Let $v_1<\cdots<v_n$ and $\mu\in(v_1,v_n)$ be real numbers. Consider set $$X=\left\{(p_1,\ldots,p_n)\in[0,1]^n\ |\ \sum_{i=1}^np_i=1,\ \sum_{i=1}^np_iv_i=\mu\right\},$$ which is convex (easy) and compact. Consider entropy $$H:X\to\mathbb R,\ H(p_1,\ldots,p_n)=-\sum_{j=1}^np_j\log_2p_j,$$ and let us look for maximum. $H$ is strictly concave continuous function on compact convex set, therefore there is unique $x^*\in X$ such that $H(x^*)=\max\{H(x)\,|\,x\in X\}.$ Construct Langrangian as \begin{align*} \mathcal{L}(p_1,\ldots,p_n;\lambda_1,\lambda_2)&=-\sum_{j=1}^np_j\log_2p_j+\lambda_1\left(1-\sum_{j=1}^np_j\right)+\lambda_2\left(\mu-\sum_{j=1}^np_jv_j\right)= \\ &=\lambda_1+\lambda_2\mu-\sum_{j=1}^np_j\left(\lambda_1+\lambda_2v_j+\log_2p_j\right), \end{align*} from which I received system of $n+2$ equations $$p_j=2^{-\lambda_1-\lambda_2v_j}/e,\quad\sum_{k=1}^np_k=1,\quad\sum_{k=1}^np_kv_k=\mu.$$
Now, I would like to provide a reason that the previous system has a solution. Moreover, if the solution were unique, I would not need to bother with the boundary points.
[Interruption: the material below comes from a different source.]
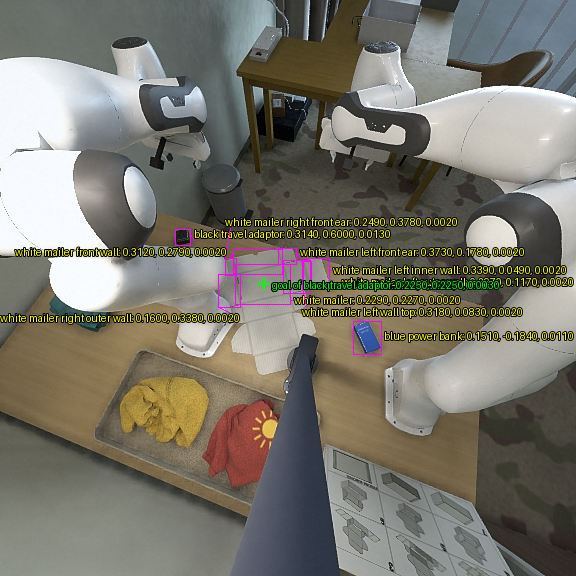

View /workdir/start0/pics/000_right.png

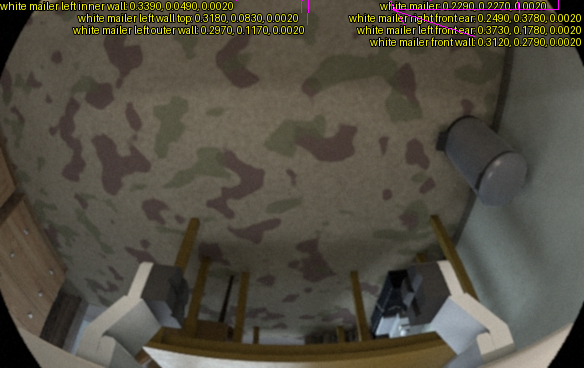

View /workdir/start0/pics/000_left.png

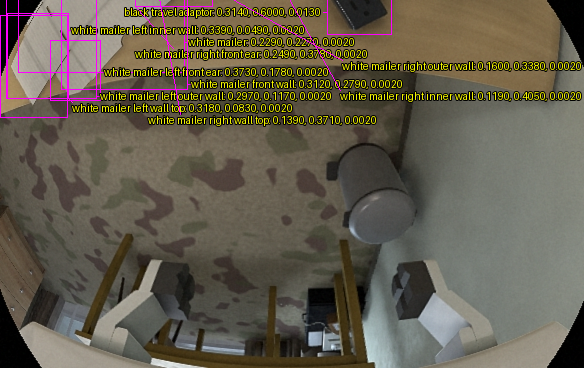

But is there any feasible way how to show that? (I want to avoid second partial derivative test.)
At first, I thought the maximum cannot be achieved on a boundary, but $[-1,0]\to\mathbb R,x\mapsto -x^2$ provides a counterexample.
Plug $p_j=2^{-\lambda_1-\lambda_2v_j}/e$ into the last two equations \begin{align*} &\sum_{k=1}^np_k=1\ \ \Rightarrow\ \ \sum_{k=1}^n2^{-\lambda_1-\lambda_2v_k}/e=1\ \ \Rightarrow\ \ \sum_{k=1}^n2^{-\lambda_2v_k}=e2^{\lambda_1} \\ &\sum_{k=1}^np_kv_k=\mu\ \ \Rightarrow\ \ \sum_{k=1}^nv_k2^{-\lambda_1-\lambda_2v_k}/e=\mu\ \ \Rightarrow\ \ \sum_{k=1}^nv_k2^{-\lambda_2v_k}=e\mu2^{\lambda_1} \\ &\Longrightarrow\ \ \sum_{k=1}^nv_k2^{-\lambda_2v_k}=\mu\sum_{k=1}^n2^{-\lambda_2v_k}\ \ \Rightarrow\ \ \sum_{k=1}^n(v_k-\mu)2^{-\lambda_2v_k}=0 \end{align*} and the last equation has a solution.
Second partial derivative test says it would be a maximum as $p_j>0.$ (In fact, the test is quite pleasant since the Hessian is a diagonal matrix.) The obtained solution is unique from strict concavity. (Hence, there is no maximum on the boundary.)